Freshwater: Late Fall Smallies - The Fisherman

Freshwater: Late Fall Smallies

You may have to work a little harder for them during the tough weather stretches of late fall, but it’s well worth the effort.

The last of the leaves are falling and priority is chasing bronzebacks until ice sets in.

Some anglers don’t put the boat away until the very end of the season. If you are willing to do the same, you can be rewarded in a few different ways. One, catching the fish of course and two, information. By sticking it out you can get a better understanding of the fish. These fish have slowed down considerably in the last month. Wherever you find them now will most likely remain the same throughout the ice season as well.

As water temps dip below 50, they turn off the feed bag and the bite slows down significantly. So as winter approaches smallies will go deeper and not feed as aggressively. The reason they head deep is to find the most stable temperatures, usually around the 20- to 40-foot range. They love posting up against structures as ambush points. Stonewalls and humps are popular locations to find them. It also becomes a game where the fish seemingly calculate how much energy they expend versus how much forage they may consume.

Basically, they hold tight to where they are and are more likely to take on some slower, more vertical presentations instead of giving chase across an area. This is where lure choices such as blade baits, lipless cranks and jigging spoons can shine the brightest for you. I tend to use the same baits for them now that I do for ice fishing. Growing up it was all about blade baits and Rat-L-Traps for me. Just like everything else in life, things have evolved and been fine tuned.

Nowadays I’m very big on micro finesse presentations.  There are tons of options on the market now for this type of fishing. I’ve become accustomed to the world of Eurotackle. Top producers for late fall smallies are the Z-viber, Z-darter and the Livespoon. All of these baits come in various sizes and weights so you can really dial it in. Even if you find the fish, there is still the problem of getting them to bite. Sometimes drop speed and cadence can make all the difference in triggering a strike.

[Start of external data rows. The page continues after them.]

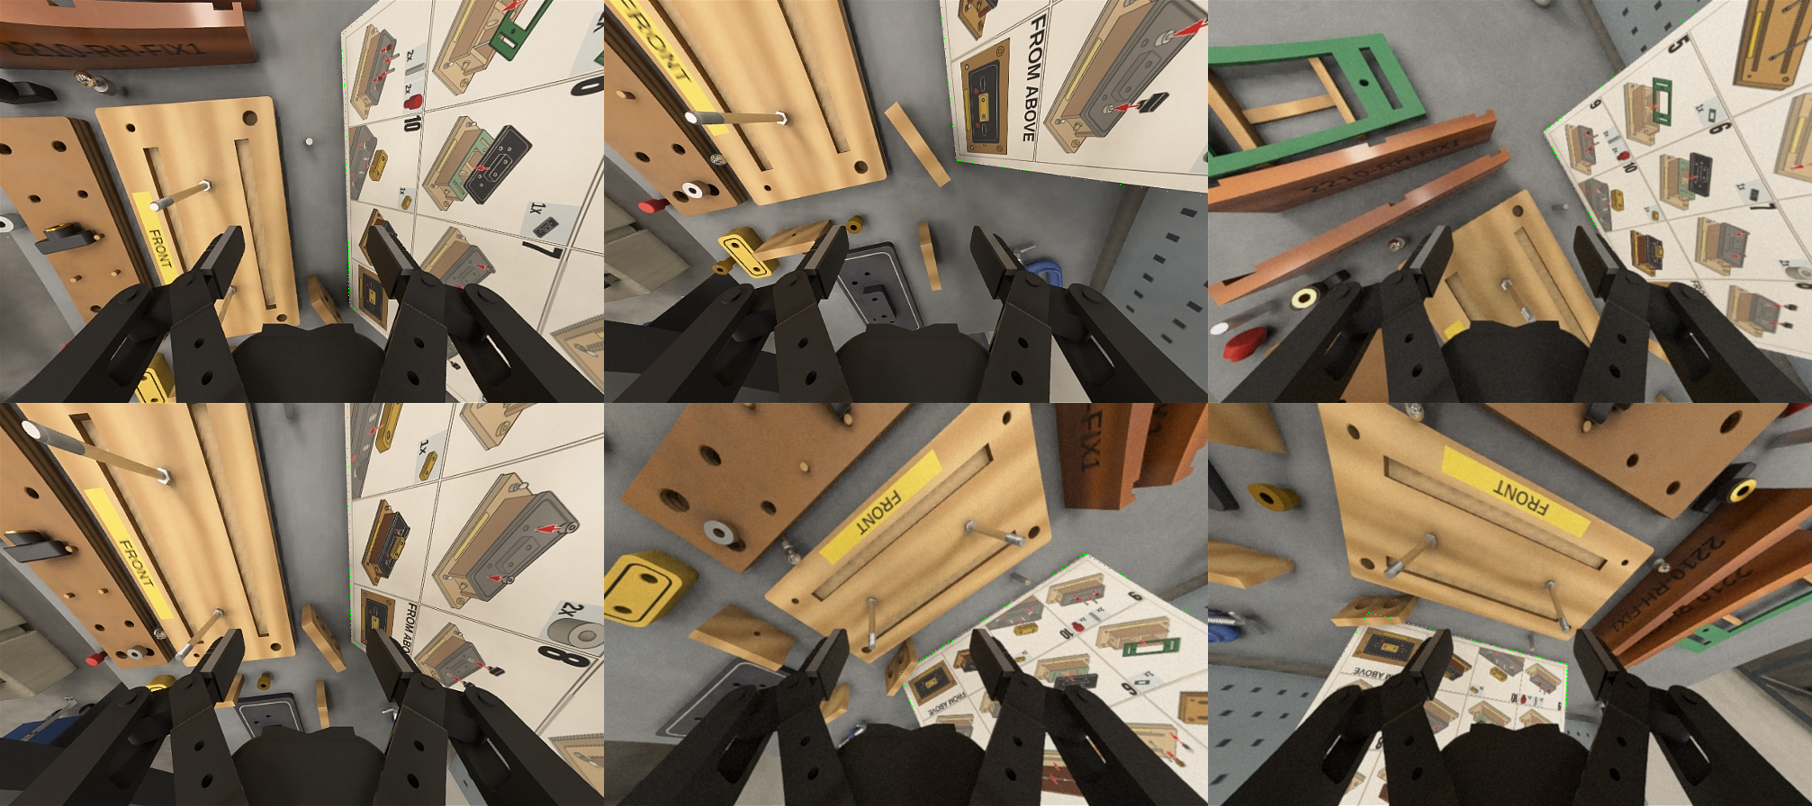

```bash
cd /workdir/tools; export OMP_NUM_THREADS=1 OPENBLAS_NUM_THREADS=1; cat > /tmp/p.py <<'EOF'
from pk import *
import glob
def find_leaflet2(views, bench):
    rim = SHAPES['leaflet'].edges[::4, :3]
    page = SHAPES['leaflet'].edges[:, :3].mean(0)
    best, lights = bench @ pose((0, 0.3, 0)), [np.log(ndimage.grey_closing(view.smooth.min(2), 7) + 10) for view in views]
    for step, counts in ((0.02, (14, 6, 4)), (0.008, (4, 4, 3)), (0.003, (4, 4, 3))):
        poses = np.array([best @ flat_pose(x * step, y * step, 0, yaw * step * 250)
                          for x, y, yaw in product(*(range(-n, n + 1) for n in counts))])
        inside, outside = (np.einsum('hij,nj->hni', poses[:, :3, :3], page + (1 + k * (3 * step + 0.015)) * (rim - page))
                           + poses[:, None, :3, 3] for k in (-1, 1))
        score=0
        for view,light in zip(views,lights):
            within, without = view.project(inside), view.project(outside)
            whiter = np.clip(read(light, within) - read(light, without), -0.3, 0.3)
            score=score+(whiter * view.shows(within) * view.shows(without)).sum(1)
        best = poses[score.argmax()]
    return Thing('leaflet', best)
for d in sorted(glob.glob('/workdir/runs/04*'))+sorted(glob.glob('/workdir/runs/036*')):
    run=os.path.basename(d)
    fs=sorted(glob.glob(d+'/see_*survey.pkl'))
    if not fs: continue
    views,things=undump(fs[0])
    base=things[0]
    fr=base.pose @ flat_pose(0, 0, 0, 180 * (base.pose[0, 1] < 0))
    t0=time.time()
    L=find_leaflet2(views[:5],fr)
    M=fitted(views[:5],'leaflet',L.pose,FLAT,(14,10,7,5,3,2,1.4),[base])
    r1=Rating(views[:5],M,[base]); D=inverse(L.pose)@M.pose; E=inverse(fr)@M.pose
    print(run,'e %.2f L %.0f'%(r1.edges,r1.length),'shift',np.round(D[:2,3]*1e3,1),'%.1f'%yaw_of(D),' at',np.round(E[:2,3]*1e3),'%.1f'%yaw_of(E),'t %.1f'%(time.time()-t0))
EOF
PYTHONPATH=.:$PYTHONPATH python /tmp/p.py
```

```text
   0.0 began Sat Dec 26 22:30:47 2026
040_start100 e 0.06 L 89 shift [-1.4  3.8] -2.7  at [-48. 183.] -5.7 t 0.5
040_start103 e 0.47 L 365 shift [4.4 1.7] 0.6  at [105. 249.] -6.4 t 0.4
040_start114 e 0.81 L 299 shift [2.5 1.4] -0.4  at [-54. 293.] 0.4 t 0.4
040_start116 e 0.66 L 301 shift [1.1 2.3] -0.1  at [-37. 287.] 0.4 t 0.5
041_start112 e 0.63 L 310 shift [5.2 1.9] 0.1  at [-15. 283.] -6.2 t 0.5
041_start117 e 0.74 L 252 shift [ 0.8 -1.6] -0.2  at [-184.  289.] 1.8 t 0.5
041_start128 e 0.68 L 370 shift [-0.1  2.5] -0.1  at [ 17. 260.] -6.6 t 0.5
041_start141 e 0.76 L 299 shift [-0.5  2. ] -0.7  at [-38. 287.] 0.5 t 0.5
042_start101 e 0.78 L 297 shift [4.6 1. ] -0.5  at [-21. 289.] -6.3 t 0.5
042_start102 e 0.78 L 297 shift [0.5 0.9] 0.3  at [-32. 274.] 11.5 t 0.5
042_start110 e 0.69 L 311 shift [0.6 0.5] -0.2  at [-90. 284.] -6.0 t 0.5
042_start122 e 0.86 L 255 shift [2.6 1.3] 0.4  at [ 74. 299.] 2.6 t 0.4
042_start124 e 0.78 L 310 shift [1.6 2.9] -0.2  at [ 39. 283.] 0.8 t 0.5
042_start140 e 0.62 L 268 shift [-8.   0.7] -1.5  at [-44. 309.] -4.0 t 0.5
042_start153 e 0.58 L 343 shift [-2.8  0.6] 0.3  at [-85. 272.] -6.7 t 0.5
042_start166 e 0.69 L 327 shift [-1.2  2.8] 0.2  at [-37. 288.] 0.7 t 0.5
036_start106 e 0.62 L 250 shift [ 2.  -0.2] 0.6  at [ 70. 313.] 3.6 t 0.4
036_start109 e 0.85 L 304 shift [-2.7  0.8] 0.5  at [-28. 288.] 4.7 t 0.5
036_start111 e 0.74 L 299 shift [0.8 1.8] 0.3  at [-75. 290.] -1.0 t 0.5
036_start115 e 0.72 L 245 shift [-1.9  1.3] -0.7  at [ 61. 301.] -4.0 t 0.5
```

At times some of these fish can be overlooked as they are hugging the bottom so tightly that they might just look like part of the lakes bathymetry. I remember fishing schools of smallies so tightly packed around boulders in an area the size of a car. When a few landed on the boat they still had mud on their bellies because they were literally laying on the bottom of the lake. Which just goes to show you how lethargic they are this time of year which can make for some frustrating fishing. However, as the old saying goes “persistence pays off”.

It isn’t just about working your lure through the water column, or even just keeping it in front of their face. Pounding the bottom and stirring up mud or sediment can get the attention of lazy fish. This activity can mimic other fish feeding which gains the interest of others. Again though, good electronics can definitively aid you in catching fish. Without them, you won’t be able to tell what the fish are doing or how they react to your baits. If you must fish blindly, stick to known structure and test your luck.

I like to use a 6-foot medium-light action rod with a 1500 series spinning reel. Everyone has their own preferences but I’m partial to St. Croix Triumph rods and Shimano reels, Stradic or Sedonas at the very least. Obviously a rod with a split handle increases your level of sensitivity which is important when dealing with sometimes subtle bites. Fish may just kind of poke and check your presentation but not actually commit. Never mind the perch that always seem to find their way into the mix and like to peck and nibble.

My line choice is 6- to 8-pound mono with an 18- to 24-inch length of fluorocarbon leader. Some anglers use straight fluoro but it has a lot of memory and gets squirrely coming off the spool when it’s cold. Ultimately the main reason for the leader is for transparency. Fluoro is a lot more transparent in cold water than mono. While mono has more stretch and fluoro becomes stiffer. It’s a good tradeoff when water clarity is at its best, giving fish a better look at your presentation.

Suffice to say, every little bit helps especially when you really have to work for them on those tough days.